Even so, all of this is academic because there was no objection whatsoever by the appellant to the remarks by the prosecuting attorney. The appellant asks us to consider the remarks as plain error and reverse the judgment of the trial court. The only case cited by the majority to justify its action in this case is Brown v. State, 143 Ark. 523, 222 S.W. 377 (1920). In the Brown case there was an objection to the remarks of the prosecutor. The same is true in the case of Hays v. State, 169 Ark. 1173, 278 S.W. 15 (1925). In the case of Williams v. State, 259 Ark. 667, 535 S.W. 2d 842 (1976), there was a prompt and proper objection to improper statements by the deputy prosecuting attorney. I cannot find a case where we reversed the judgment of a trial court for improper remarks of a prosecuting attorney where no objection was made.

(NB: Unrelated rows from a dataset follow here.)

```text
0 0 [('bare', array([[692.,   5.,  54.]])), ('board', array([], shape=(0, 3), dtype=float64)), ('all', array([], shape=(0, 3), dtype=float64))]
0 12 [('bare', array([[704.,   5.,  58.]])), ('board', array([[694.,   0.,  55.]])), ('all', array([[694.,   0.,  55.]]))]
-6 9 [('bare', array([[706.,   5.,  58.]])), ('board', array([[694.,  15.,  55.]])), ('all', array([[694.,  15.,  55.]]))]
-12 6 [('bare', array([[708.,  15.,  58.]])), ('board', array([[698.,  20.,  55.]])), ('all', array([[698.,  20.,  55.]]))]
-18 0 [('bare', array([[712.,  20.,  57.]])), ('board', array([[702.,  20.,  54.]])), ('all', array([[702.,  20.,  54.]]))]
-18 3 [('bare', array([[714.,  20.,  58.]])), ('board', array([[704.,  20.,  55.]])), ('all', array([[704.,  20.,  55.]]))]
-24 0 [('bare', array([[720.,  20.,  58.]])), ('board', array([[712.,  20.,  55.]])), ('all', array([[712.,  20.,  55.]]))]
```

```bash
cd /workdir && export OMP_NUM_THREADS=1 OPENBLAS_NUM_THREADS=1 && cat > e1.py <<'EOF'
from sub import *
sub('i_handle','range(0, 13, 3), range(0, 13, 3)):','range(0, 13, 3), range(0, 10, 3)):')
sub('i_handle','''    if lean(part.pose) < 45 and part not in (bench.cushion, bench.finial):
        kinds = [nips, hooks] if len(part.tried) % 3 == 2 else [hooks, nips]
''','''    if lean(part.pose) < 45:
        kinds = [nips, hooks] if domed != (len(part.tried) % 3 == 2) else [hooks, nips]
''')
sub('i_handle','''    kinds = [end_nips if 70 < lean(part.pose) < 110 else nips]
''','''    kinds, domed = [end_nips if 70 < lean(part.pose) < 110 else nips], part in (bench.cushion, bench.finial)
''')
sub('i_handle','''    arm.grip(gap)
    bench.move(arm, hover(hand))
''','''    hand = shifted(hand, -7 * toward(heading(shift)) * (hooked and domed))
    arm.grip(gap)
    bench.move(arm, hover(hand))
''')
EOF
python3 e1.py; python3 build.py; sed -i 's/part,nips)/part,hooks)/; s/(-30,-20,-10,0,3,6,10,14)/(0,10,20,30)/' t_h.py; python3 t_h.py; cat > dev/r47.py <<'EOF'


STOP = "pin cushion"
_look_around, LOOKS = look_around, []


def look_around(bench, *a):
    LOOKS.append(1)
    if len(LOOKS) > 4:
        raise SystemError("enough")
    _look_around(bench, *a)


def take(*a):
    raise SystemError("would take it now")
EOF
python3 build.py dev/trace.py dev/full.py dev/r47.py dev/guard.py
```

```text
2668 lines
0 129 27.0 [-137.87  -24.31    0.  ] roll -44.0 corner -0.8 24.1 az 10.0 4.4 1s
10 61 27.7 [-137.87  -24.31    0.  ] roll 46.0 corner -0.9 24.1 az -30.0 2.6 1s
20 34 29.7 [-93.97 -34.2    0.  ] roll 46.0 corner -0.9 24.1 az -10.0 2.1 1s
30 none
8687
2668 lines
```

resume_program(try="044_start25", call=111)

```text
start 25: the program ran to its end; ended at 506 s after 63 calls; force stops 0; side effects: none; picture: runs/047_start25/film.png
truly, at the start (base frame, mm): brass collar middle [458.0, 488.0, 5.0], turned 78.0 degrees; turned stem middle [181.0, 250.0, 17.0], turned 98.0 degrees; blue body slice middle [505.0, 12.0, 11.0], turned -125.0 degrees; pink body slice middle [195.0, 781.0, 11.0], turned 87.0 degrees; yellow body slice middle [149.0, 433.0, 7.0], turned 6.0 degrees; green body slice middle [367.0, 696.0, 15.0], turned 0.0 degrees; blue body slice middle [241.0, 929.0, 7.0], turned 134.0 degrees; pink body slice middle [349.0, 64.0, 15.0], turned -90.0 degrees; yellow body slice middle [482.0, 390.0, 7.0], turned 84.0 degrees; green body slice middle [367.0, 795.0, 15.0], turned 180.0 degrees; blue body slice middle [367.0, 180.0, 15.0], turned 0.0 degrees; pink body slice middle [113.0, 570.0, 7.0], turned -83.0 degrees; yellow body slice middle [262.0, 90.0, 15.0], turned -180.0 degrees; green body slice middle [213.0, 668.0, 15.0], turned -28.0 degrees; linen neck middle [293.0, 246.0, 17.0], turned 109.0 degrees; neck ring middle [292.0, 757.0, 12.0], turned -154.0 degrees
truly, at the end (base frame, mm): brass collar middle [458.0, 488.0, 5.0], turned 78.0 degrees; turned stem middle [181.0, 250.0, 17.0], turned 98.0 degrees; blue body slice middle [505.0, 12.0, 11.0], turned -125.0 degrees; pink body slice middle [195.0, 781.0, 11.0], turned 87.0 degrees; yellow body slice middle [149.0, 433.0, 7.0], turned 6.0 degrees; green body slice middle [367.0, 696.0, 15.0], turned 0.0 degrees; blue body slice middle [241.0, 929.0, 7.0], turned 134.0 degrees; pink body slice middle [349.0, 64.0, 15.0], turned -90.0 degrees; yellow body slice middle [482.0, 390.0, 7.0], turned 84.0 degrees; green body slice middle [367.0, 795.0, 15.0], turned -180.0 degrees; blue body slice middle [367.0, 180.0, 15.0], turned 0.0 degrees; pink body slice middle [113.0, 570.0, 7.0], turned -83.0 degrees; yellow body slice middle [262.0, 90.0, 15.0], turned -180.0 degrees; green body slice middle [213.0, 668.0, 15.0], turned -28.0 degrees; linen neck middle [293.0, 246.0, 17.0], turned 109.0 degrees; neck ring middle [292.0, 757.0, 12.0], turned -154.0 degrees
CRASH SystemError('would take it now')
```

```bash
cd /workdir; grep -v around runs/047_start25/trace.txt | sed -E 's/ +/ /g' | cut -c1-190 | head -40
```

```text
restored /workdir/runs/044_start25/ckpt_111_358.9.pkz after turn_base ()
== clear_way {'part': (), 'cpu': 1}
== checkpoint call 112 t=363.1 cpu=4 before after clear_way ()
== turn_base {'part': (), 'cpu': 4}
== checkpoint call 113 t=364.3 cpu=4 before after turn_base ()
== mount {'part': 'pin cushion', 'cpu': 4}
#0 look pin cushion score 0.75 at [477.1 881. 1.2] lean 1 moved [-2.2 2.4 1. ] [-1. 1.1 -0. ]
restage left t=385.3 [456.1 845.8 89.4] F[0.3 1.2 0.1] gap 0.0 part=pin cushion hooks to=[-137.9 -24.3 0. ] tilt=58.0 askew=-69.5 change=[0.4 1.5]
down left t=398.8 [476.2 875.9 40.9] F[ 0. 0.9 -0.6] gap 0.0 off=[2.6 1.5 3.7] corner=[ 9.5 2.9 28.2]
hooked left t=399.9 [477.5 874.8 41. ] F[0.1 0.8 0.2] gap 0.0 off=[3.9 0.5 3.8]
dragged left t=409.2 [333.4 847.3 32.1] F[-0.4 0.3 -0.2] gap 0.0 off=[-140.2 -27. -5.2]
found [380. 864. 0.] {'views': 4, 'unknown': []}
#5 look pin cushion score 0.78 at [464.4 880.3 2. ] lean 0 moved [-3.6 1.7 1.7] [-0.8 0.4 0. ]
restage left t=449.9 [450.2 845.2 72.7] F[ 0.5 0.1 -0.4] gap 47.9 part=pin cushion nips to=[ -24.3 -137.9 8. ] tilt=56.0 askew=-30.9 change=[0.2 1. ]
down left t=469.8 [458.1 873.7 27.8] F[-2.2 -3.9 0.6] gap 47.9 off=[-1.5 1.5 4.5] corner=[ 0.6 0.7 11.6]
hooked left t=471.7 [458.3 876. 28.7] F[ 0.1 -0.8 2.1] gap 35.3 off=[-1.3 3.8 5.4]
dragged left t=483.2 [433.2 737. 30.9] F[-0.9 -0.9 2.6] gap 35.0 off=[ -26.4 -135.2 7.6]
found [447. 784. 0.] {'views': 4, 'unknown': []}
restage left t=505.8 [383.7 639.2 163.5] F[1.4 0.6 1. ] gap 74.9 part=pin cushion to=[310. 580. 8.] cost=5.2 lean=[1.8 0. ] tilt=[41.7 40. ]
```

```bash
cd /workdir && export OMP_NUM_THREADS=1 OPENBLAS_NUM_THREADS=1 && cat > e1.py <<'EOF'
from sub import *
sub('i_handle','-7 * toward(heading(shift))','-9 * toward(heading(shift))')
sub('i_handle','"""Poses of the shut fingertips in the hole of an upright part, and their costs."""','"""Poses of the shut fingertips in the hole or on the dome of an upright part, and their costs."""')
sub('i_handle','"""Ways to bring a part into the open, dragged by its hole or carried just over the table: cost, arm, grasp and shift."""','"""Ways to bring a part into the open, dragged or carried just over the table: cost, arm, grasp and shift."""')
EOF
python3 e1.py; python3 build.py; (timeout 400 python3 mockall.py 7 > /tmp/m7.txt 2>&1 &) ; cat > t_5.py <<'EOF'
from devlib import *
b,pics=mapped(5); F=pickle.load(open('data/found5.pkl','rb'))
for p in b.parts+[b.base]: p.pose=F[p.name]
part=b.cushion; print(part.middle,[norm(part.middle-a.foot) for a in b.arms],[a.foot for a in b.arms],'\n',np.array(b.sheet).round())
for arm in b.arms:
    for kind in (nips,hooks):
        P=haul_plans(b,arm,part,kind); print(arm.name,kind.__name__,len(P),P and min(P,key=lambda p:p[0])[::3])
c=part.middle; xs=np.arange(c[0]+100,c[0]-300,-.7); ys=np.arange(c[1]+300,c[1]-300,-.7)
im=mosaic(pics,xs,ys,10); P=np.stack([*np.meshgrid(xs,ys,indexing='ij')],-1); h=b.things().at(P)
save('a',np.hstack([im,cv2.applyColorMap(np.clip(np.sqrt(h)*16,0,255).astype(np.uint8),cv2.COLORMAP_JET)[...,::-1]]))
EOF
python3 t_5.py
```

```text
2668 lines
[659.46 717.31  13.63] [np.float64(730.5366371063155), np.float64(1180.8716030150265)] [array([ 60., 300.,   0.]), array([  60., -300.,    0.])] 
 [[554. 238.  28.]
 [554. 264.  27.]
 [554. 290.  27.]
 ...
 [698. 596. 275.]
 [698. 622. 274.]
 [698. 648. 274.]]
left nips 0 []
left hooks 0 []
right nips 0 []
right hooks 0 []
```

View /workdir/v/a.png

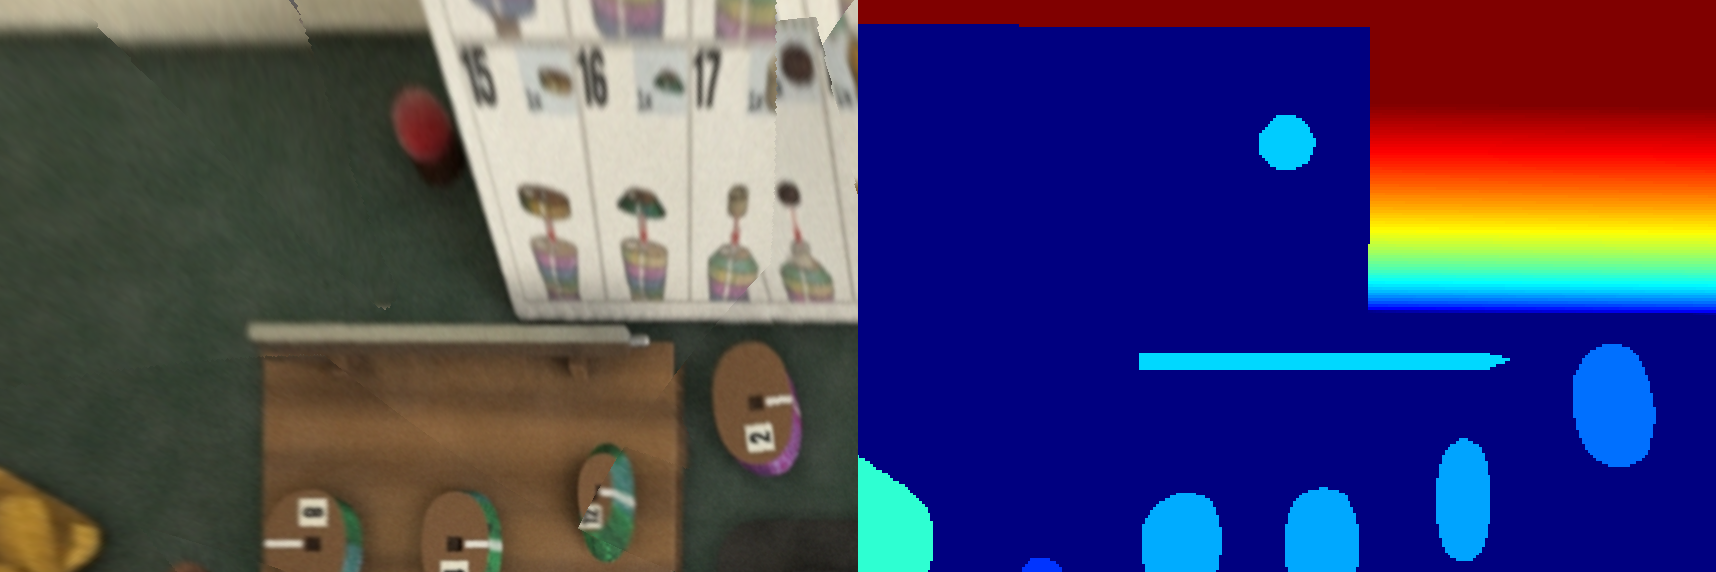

We have also held many times that we will not consider an issue raised for the first time on appeal. O’Neal v. State, 253 Ark. 574, 487 S.W. 2d 618 (1972). if the majority is going to depart from these rules, it should say so. Reversal is a serious matter, justified only for prejudicial error or violation of a substantial right. I cannot agree that the remarks of the prosecutor in this case were prejudicial error. The defendant has shown nothing to indicate that prejudice existed, and, most importantly, there was no objection made.

Therefore, I would grant the rehearing and affirm the trial court’s judgment.